Befürchten Sie, dass sich das Schwarz-Weiß-Denken, die Polemik durchsetzen wird - dass Deutschland ein ähnlich polarisiertes Land werden könnte wie die USA?
Schreiber: Es gibt eine erschreckende Entwicklung. Ich bin deswegen bei Facebook oder Twitter so gut wie gar nicht mehr aktiv. Vor ein, zwei Jahren war ich das noch sehr intensiv. Bei Facebook oder Twitter verkämpfen sich Menschen mit verschiedenen weltanschaulichen Positionen, ein Meinungsaustausch findet nicht mehr statt. Es geht nur noch darum, sich gegenseitig niederzubrüllen. Das Niveau ist unterirdisch. Soziale Medien sind zu medialen Jauchegruben geworden. Ich empfinde es nicht als Verlust, dort nur noch wenig Zeit zu verbringen.

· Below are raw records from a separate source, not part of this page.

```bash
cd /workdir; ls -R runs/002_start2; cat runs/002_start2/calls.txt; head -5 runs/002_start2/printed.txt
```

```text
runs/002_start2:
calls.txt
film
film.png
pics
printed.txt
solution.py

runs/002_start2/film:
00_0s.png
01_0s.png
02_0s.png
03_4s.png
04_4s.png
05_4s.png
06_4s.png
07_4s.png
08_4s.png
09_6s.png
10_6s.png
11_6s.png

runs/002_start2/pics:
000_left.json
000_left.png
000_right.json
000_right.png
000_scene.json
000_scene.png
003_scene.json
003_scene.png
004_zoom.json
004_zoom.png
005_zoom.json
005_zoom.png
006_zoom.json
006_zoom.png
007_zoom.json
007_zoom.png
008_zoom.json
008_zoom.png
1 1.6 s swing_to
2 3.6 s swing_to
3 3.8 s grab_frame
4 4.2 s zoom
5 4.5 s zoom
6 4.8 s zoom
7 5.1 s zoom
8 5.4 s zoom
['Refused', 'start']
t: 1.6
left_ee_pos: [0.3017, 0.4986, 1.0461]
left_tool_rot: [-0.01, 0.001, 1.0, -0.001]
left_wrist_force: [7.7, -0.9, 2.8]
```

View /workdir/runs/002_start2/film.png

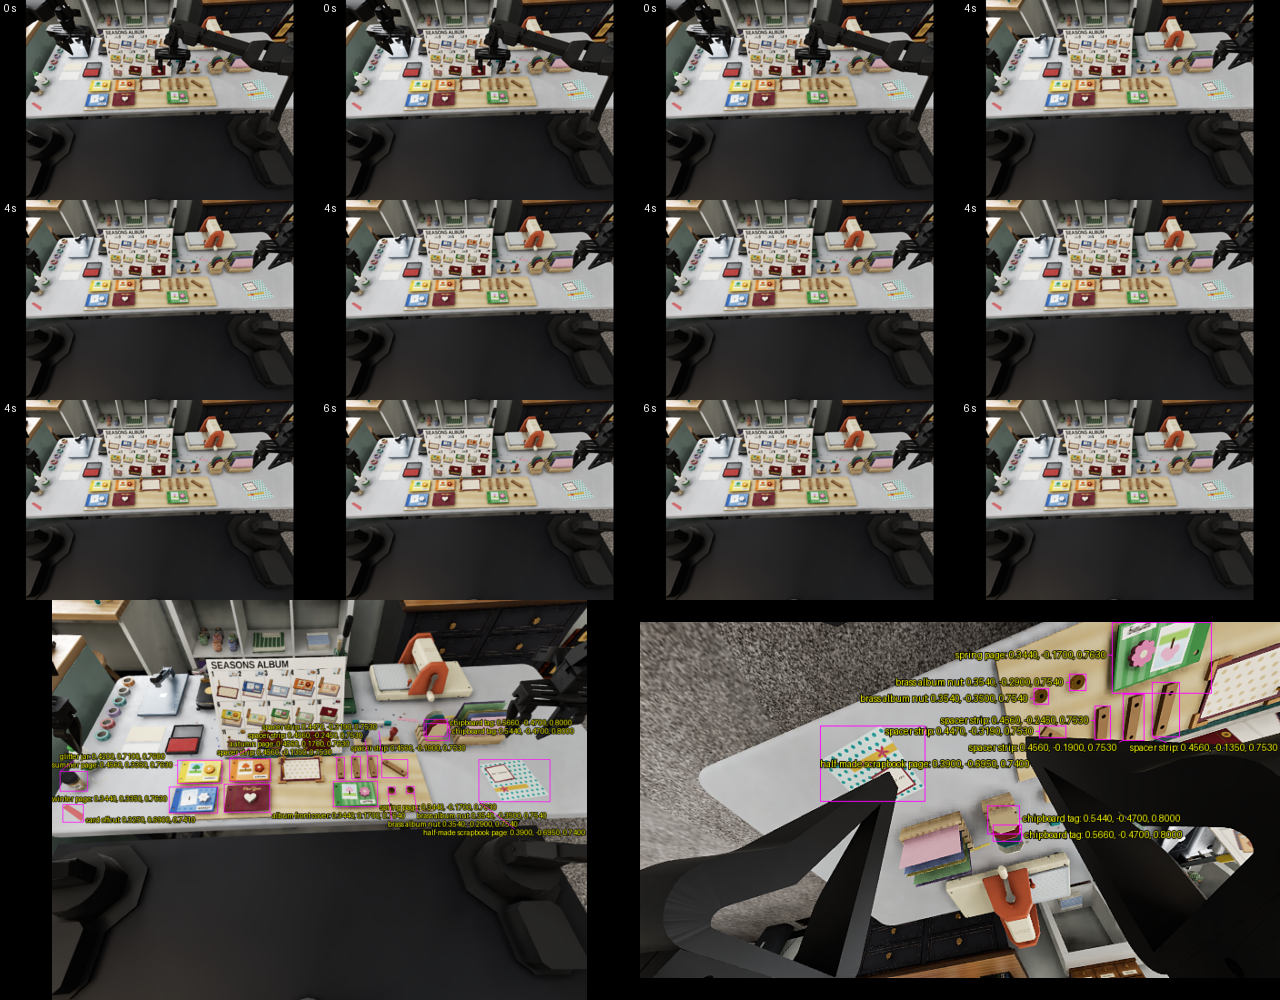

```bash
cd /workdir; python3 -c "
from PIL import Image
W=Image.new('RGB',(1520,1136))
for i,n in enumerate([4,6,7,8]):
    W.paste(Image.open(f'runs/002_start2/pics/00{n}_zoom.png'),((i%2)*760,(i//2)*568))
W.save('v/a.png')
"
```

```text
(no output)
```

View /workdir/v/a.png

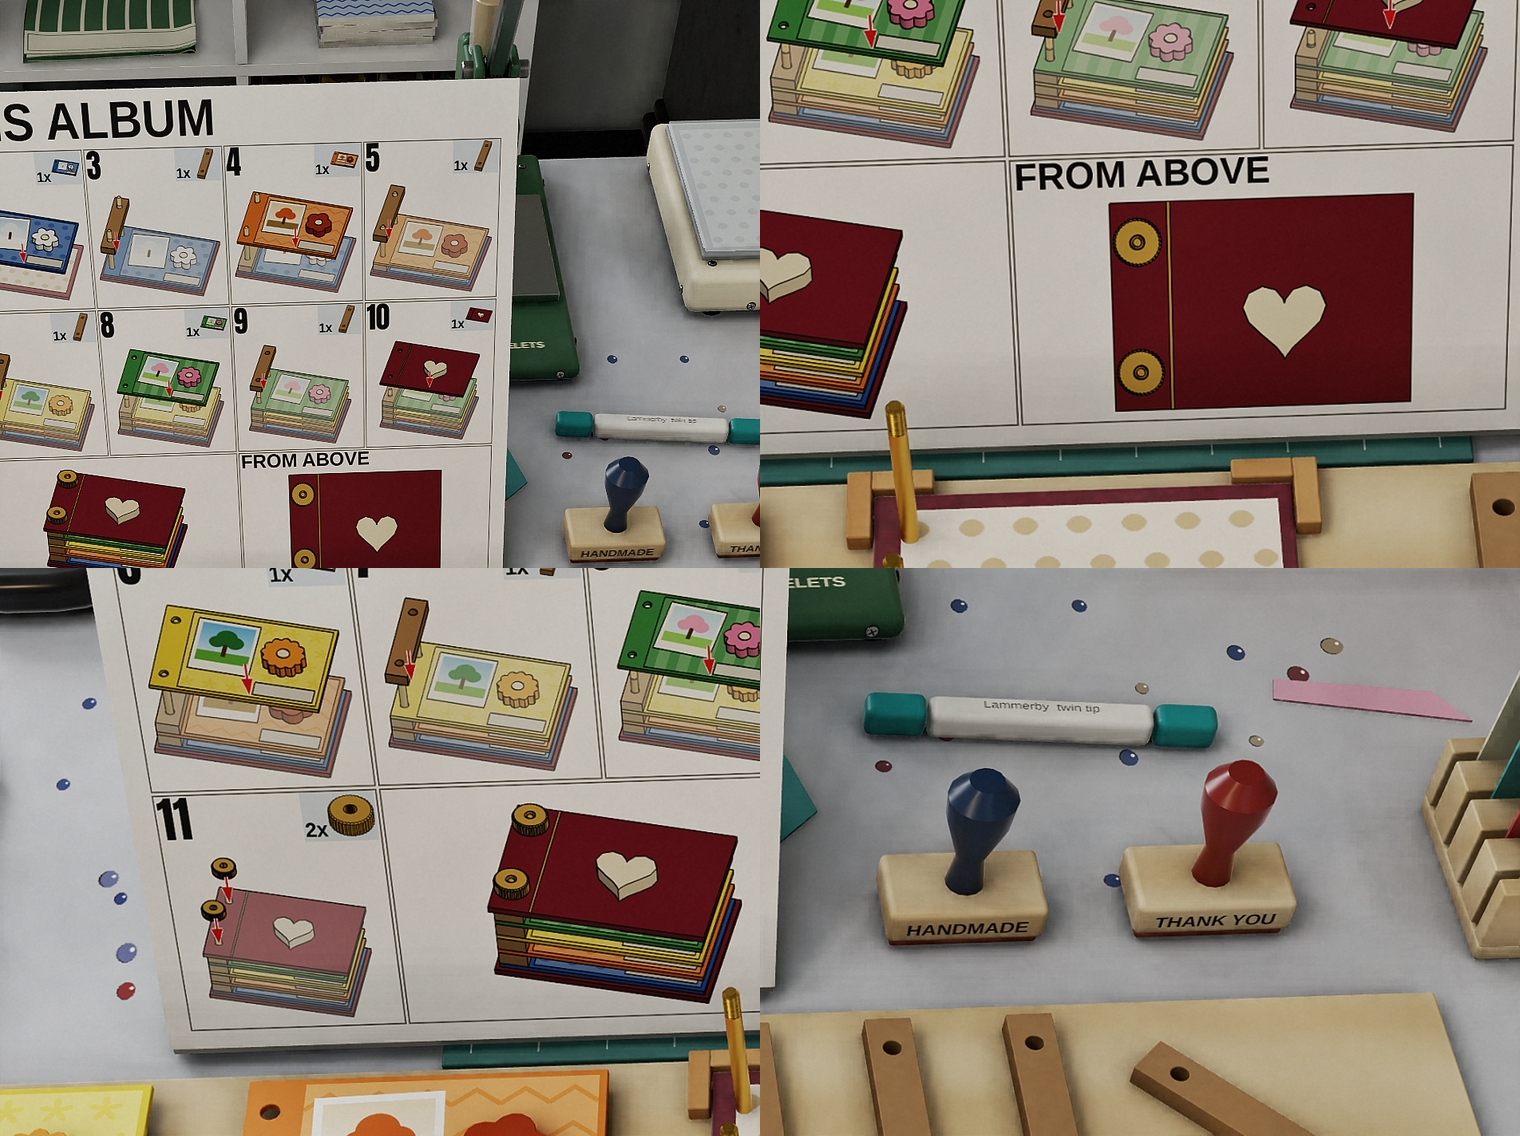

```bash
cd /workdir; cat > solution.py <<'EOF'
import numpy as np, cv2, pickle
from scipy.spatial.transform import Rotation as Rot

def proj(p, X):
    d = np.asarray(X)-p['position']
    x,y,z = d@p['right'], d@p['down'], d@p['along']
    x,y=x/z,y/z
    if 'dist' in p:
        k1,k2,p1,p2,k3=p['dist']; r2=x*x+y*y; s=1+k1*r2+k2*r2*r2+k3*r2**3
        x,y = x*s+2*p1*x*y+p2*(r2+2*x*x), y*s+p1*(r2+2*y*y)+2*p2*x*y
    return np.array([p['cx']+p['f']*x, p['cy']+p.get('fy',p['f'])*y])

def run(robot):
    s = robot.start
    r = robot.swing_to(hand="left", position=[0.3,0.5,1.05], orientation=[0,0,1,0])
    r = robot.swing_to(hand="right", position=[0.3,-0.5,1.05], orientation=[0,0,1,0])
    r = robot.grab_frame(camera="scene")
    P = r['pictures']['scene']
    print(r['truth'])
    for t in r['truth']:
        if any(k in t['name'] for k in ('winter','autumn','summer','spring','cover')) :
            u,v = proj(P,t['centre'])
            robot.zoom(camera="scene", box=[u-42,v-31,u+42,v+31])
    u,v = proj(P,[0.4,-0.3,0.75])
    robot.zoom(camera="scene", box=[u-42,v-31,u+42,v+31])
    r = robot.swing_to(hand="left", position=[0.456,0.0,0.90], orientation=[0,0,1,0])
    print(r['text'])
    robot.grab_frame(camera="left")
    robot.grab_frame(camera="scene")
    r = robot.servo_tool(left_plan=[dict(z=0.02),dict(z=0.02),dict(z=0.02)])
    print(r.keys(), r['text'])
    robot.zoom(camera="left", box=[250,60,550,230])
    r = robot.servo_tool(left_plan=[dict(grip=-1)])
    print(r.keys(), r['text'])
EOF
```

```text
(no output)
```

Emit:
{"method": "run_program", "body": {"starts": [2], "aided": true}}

Am 27. Oktober wählt Thüringen. Worüber werden wir danach diskutieren?
Schreiber: Wahrscheinlich über das Gleiche wie nach den Wahlen in Sachsen und Brandenburg. Es wird eine politische Rechts-Links-Debatte geben und viel Empörung. Es wird aber vermutlich nicht um die Ursachen für die momentanen Verwerfungen gehen.